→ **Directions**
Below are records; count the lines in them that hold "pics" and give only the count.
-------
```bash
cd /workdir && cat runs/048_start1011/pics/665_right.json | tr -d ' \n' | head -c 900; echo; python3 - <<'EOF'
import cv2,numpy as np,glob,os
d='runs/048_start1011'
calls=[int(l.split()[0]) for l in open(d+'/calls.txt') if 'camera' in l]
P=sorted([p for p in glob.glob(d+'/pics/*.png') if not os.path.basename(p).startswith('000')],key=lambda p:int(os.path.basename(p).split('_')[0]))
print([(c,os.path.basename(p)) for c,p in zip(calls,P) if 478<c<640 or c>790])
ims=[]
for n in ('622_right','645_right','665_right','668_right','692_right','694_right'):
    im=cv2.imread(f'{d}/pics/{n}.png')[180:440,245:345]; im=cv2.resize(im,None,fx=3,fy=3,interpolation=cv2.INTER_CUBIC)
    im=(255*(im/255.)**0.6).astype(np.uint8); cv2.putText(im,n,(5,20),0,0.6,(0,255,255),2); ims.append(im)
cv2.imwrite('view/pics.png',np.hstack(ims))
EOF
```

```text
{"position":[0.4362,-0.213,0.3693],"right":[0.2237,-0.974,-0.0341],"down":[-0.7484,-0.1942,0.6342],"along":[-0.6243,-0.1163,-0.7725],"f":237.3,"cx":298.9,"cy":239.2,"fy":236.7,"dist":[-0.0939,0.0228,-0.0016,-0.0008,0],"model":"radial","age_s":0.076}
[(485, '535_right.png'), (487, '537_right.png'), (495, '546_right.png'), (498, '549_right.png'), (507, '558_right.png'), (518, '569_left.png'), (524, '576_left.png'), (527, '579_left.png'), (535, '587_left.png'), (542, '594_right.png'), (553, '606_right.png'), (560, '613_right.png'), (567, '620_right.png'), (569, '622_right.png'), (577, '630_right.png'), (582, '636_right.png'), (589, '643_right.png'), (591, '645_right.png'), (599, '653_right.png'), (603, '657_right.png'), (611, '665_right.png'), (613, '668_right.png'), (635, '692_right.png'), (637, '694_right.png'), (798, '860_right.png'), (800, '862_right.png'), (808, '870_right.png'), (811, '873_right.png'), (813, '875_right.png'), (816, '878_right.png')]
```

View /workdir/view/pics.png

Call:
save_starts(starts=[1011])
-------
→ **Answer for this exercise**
5